Rappelons simplement qu’en France, de 1949 à 1999, il y eut
dix-sept dévaluations du franc…

L’euro aujourd’hui représente 30 % des transactions de
change mondiales, et même 50 % des émissions
d’obligations internationales. 25 % des réserves de change
des Banques centrales sont en euro (contre 66 % pour le
dollar, la monnaie de réserve mondiale). Et chaque année
depuis 1999, l’euro progresse en parts de marché au
détriment du dollar et du yen.

Sur le plan économique, l’euro apporte une stabilité
monétaire et de bas taux d’intérêt (4 %). L’inflation est un
malentendu, dû à une différence d’appropriation de l’euro
selon les pays. En effet, plus on a gardé à l’esprit la monnaie
nationale dans une conversion mal assurée, plus certains en
ont profité pour pratiquer des arrondis un peu lourd,
trompant la vigilance des citoyens. Pour d’autres produits, il
y a eu également des hausses de prix (pain, café), mais ces
hausses ont d’autres causes : le problème des marges arrières
dans la grande distribution ; les envolées du foncier (que ce
soit pour les achats immobiliers ou pour les locations) ; ou
encore les hausses de matières premières (+ 35 % depuis
2000).

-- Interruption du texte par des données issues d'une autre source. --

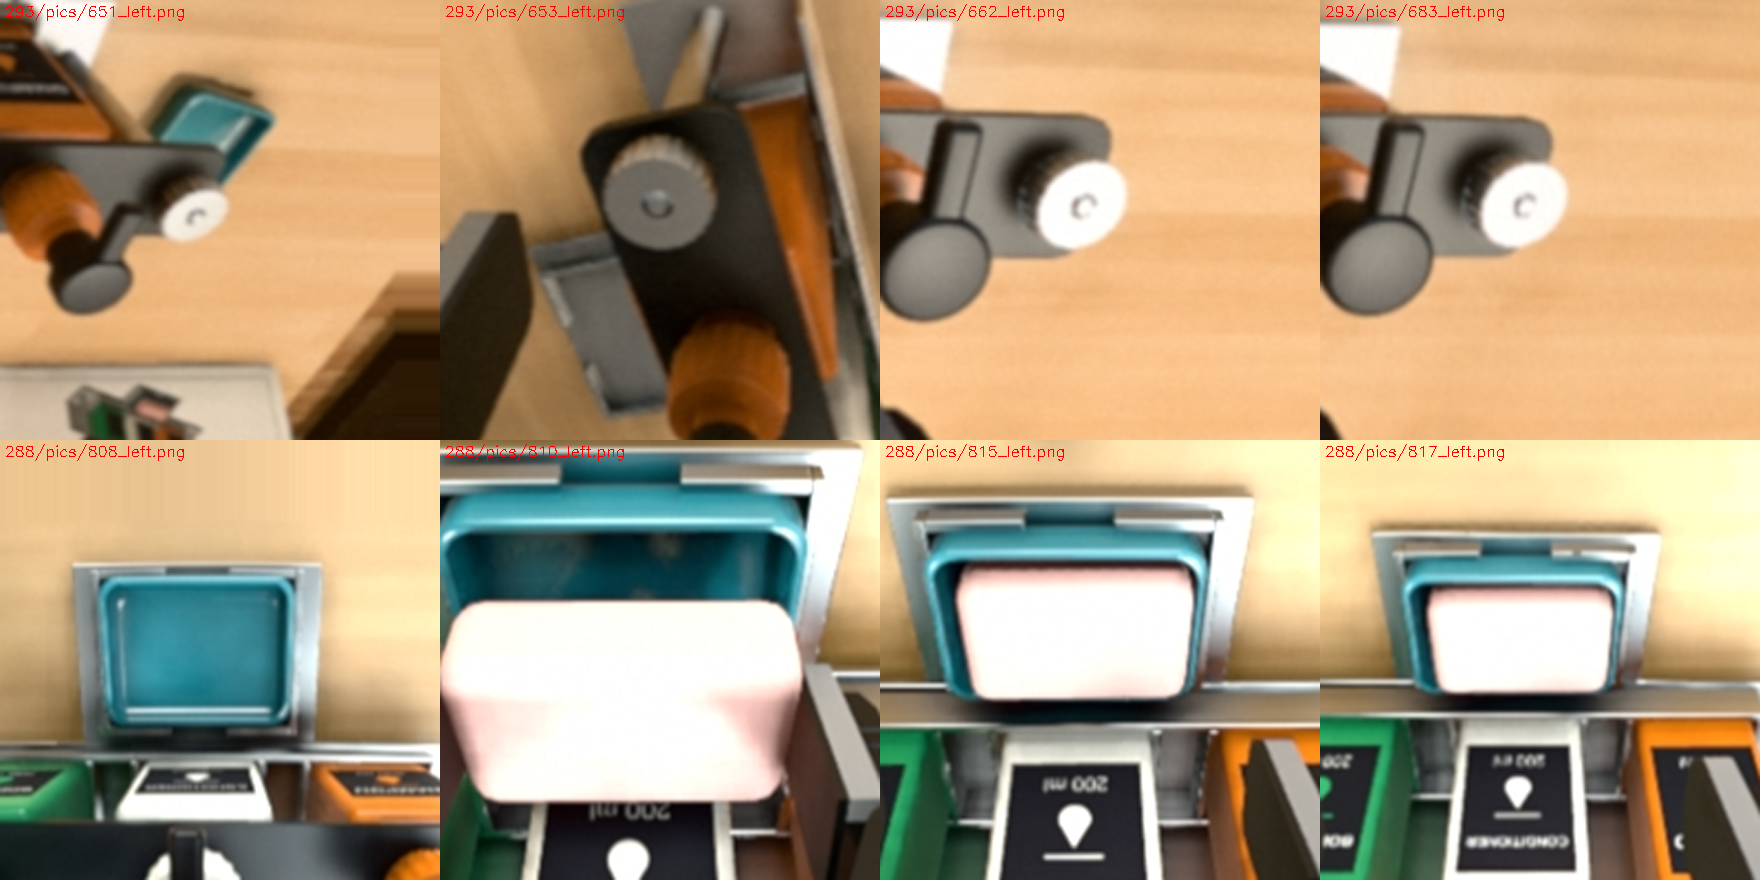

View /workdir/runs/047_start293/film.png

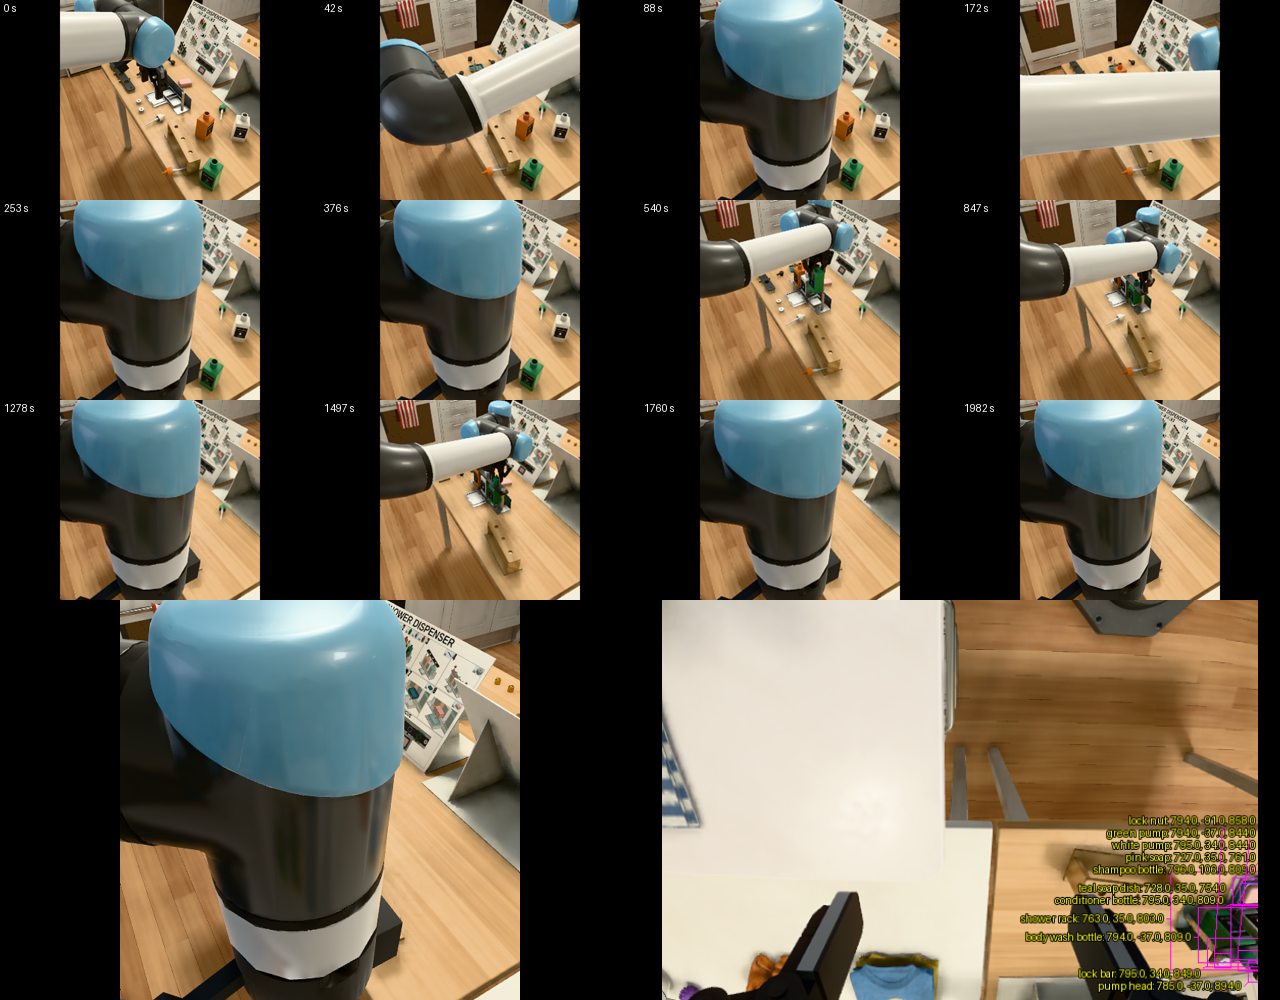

De plus, la consommation mute. Par exemple, le
téléphone portable et internet pèsent davantage sur le budget
global de la consommation des ménages. Tout cela pour dire
qu’il y a plus un problème de niveau de vie / pouvoir d’achat
que de hausse de prix. Car si les salaires augmentaient
parallèlement, il n’y aurait pas de problème. En outre, on a
oublié qu’il y a vingt ans, l’inflation était à deux chiffres. Et
les taux d’intérêt du crédit également. Aujourd’hui, en
moyenne globale tous les pays de la zone euro ont une
inflation comprise entre 2 et 4 %, car la hausse de certains
secteurs est heureusement pondérée par la baisse des
produits manufacturés (électronique, automobile, etc).
Jusqu’au milieu des années 1980, l’inflation était pourtant à
deux chiffres ! Mais le décalage entre des indices réels,
s’appuyant sur un panier représentatif de produits et « la
perception » des prix par chaque citoyen, à l’aune de sa
propre consommation, n’est hélas pas nouveau. On ne retient
que les hausses de prix, jamais les baisses !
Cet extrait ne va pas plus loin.